Ante ese desacato, el perredista Jorge Gaviño sacó su largo colmillo y en la sesión de ayer ilustró al pleno e hizo ver que tanto la jefa de Gobierno como la Mesa Directiva del Congreso habían violado la ley.

Desde tribuna propuso una moción —que, por supuesto, fue aceptada por unanimidad— para que el Congreso ordenara la inmediata publicación de la Ley Constitucional de Derechos Humanos y sus Garantías de la Ciudad de México.

Tanto Sheinbaum como Morena tuvieron que aguantar la pena de que desde la oposición en el Congreso les corrigieran la plana; la ley se publicó sin importar lo que opinen en el Zócalo.
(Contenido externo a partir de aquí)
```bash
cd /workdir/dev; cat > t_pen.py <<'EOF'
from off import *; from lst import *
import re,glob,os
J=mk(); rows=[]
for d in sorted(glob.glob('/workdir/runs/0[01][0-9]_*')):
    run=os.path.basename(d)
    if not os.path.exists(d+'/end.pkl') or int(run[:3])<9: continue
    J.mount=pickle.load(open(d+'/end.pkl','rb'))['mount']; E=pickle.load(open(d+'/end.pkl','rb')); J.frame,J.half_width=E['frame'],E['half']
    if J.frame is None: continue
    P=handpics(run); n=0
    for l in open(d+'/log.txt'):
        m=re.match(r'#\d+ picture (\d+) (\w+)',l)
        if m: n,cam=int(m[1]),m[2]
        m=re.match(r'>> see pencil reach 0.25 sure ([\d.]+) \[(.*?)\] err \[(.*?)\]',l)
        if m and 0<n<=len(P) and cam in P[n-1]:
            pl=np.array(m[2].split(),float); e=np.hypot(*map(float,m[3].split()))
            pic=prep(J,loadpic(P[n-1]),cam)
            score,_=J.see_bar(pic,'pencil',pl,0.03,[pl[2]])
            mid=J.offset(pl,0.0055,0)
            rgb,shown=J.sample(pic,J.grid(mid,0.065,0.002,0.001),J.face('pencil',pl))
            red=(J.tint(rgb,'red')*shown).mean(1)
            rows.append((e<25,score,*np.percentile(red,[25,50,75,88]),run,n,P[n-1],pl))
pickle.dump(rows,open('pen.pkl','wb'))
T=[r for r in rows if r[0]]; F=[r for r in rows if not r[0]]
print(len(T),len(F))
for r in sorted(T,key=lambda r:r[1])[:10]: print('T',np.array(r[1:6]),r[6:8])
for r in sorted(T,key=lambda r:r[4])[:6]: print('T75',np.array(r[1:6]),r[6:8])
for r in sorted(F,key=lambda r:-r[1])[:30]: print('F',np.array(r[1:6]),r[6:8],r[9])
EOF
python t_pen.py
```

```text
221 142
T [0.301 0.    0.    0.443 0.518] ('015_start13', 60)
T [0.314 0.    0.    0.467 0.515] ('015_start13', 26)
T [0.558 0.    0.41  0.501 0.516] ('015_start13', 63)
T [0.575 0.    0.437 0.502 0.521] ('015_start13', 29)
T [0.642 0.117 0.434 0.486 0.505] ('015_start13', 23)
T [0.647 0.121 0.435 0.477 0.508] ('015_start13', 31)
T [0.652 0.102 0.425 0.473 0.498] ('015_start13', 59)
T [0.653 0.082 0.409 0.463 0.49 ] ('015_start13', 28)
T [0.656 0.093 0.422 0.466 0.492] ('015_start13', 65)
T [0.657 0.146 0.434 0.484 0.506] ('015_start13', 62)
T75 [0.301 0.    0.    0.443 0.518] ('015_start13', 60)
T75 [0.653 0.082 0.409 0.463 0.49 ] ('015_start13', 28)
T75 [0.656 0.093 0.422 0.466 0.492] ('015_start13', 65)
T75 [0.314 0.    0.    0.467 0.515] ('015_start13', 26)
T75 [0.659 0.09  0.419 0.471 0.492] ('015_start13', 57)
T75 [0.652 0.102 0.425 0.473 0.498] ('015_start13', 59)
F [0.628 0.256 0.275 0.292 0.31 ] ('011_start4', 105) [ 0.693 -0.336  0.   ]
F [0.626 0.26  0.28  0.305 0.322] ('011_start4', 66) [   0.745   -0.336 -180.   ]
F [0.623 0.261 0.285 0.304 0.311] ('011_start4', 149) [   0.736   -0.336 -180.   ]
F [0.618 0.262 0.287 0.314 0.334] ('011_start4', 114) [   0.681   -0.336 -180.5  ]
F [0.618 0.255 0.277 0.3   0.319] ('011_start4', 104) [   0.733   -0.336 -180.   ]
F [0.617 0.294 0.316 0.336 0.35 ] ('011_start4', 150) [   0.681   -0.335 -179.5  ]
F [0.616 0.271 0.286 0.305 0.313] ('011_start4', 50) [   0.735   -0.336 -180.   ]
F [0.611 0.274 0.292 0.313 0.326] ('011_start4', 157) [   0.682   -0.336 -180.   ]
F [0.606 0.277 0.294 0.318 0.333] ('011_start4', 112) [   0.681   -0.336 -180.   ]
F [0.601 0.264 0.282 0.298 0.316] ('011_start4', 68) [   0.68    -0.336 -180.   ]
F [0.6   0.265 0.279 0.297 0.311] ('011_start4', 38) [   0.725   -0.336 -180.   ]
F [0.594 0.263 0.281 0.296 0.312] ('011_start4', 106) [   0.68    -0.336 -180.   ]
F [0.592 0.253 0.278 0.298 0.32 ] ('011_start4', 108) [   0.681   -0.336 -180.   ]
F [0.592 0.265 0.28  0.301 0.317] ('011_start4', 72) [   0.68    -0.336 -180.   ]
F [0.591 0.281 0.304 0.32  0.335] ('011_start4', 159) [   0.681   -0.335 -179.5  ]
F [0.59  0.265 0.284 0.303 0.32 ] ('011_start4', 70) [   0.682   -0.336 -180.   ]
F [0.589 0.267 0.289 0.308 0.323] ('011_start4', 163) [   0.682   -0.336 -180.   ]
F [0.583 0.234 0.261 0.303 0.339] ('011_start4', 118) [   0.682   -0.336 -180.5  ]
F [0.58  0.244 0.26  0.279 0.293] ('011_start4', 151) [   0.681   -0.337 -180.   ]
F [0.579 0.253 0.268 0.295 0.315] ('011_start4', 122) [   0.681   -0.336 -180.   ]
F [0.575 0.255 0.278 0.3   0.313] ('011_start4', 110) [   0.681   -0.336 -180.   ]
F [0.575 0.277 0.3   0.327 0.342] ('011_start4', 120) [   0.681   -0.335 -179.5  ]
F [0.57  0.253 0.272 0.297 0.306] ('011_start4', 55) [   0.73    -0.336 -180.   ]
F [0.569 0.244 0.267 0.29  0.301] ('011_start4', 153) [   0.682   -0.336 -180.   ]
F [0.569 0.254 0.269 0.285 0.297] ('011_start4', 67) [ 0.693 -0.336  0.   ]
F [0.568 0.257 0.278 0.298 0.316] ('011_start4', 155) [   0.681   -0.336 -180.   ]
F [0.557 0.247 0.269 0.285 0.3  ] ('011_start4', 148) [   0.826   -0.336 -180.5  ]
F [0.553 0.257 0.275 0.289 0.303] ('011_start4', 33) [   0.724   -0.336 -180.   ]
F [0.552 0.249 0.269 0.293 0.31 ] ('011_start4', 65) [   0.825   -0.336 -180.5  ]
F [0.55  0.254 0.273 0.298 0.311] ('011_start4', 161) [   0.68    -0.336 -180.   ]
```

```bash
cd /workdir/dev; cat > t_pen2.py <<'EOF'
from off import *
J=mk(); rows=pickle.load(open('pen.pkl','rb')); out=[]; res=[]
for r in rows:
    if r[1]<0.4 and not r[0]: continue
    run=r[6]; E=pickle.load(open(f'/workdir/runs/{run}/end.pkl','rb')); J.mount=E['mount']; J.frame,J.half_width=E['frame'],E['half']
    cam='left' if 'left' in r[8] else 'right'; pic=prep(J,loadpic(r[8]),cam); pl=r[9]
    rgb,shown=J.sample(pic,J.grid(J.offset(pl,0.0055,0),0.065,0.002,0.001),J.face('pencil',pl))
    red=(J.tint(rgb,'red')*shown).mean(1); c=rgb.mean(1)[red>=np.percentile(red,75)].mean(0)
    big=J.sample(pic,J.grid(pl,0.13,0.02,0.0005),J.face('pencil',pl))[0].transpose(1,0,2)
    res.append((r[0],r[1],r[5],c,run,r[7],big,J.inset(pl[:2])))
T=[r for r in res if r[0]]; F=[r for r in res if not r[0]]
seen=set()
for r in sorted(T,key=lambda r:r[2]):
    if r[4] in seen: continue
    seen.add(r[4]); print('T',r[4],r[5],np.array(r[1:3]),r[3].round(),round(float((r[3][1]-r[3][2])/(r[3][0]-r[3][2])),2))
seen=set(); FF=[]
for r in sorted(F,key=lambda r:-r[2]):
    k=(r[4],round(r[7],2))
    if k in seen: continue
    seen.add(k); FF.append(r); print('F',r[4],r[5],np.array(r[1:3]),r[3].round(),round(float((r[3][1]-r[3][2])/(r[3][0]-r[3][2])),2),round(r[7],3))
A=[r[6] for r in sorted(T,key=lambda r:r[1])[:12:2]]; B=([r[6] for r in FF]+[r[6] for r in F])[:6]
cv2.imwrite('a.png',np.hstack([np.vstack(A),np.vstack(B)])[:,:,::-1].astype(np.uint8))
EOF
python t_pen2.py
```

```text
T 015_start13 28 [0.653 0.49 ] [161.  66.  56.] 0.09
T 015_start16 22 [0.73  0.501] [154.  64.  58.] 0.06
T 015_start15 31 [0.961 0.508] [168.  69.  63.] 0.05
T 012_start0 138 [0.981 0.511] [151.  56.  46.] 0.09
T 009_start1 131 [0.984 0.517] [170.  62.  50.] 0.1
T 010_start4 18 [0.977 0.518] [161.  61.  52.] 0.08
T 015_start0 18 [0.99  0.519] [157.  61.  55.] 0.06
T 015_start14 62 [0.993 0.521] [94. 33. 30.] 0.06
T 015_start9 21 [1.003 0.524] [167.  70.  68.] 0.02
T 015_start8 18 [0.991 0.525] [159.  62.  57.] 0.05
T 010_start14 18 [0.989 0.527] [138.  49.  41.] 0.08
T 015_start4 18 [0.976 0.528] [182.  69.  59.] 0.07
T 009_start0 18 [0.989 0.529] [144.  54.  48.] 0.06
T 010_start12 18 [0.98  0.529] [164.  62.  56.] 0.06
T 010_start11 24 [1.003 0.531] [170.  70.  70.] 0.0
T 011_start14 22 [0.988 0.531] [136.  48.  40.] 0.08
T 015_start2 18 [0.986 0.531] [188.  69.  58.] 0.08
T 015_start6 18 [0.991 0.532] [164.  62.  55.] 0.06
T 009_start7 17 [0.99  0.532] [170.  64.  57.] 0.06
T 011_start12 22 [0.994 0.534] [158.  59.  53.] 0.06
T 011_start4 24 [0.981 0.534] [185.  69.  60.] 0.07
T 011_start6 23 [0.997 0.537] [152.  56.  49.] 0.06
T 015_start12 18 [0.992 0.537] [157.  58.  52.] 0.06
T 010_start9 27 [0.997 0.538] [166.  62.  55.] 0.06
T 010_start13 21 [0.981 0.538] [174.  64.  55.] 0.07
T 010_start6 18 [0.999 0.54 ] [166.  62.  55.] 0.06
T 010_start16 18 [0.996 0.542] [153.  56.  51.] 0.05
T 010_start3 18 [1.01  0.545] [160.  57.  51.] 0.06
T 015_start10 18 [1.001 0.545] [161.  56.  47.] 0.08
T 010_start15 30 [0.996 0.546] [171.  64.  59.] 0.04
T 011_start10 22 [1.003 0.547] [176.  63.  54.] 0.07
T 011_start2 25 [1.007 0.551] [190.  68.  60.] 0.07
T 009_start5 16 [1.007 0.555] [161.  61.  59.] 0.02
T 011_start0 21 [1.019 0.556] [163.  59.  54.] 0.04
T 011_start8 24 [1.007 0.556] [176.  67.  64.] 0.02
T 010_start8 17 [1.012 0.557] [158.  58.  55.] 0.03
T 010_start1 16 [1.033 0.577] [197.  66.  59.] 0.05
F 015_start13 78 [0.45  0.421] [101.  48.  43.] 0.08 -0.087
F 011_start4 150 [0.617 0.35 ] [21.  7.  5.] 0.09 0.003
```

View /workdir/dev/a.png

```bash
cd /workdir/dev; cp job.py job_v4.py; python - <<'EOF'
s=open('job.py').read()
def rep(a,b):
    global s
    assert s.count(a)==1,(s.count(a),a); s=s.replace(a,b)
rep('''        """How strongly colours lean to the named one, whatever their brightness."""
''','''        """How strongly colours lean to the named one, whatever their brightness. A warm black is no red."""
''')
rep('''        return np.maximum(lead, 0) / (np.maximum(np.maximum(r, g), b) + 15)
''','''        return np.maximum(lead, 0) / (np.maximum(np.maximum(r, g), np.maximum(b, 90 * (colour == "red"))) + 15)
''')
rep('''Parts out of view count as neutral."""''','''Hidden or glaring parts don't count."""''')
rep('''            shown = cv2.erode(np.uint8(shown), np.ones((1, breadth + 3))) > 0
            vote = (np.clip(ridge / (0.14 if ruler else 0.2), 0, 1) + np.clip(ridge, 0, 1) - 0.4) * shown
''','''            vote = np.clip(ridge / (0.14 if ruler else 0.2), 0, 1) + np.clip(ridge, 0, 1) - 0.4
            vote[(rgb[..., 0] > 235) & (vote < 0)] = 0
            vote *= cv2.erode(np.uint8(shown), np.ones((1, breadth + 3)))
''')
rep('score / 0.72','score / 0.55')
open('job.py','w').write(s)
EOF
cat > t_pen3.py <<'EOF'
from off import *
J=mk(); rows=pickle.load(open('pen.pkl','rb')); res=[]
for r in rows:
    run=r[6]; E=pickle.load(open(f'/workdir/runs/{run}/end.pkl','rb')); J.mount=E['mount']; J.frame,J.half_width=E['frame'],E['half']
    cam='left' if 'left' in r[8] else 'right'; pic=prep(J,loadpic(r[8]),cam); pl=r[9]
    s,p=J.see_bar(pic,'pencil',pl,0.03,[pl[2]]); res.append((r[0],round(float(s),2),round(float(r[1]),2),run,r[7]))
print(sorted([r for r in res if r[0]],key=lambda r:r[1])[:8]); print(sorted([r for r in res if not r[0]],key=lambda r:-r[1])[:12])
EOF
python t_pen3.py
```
Y es que desde el 29 de diciembre el Congreso envió al Gobierno de la CDMX la ley para que Sheinbaum la publicara; tenía 15 días y no lo hizo. Tampoco lo hizo la Mesa Directiva de Donceles —que tenía diez días extra—, por lo que fueron exhibidos.

Una vergüenza extra para los morenos y su gobernante es que tuvieran que tragarse la indicación de Gaviño, quien lidera al pequeño PRD opositor en el Congreso, para que una ley fundamental, como es la de derechos humanos, se declare promulgada.

Es la primera vez que pasa eso en la Ciudad de México y alguna cabeza tendría que rodar, pues, al parecer, la Consejería Jurídica estaba más concentrada en la cena de fin de año que en la chamba, o el coordinador, Ricardo Ruiz, seguía en el Guadalupe-Reyes.

CENTAVITOS… Por cierto, otra vergüenza para Sheinbaum es que no pueda siquiera presentar como ella, máxima autoridad de la capital, los índices delictivos que azotan a sus gobernados. Que lo haya tenido que hacer El Peje en una de sus mañaneras, comparando a la CDMX con ciudades como Tijuana, y haya dicho que, por eso, hace falta la Guarda Nacional, sí calienta. ¿Estará anunciando el tabasqueño que la Guardia entrará a la capital, a pesar de que Claudia haya dicho que no lo permitiría? En teoría, acabaron las épocas de los regentes que obedecían al Presidente… se valen apuestas.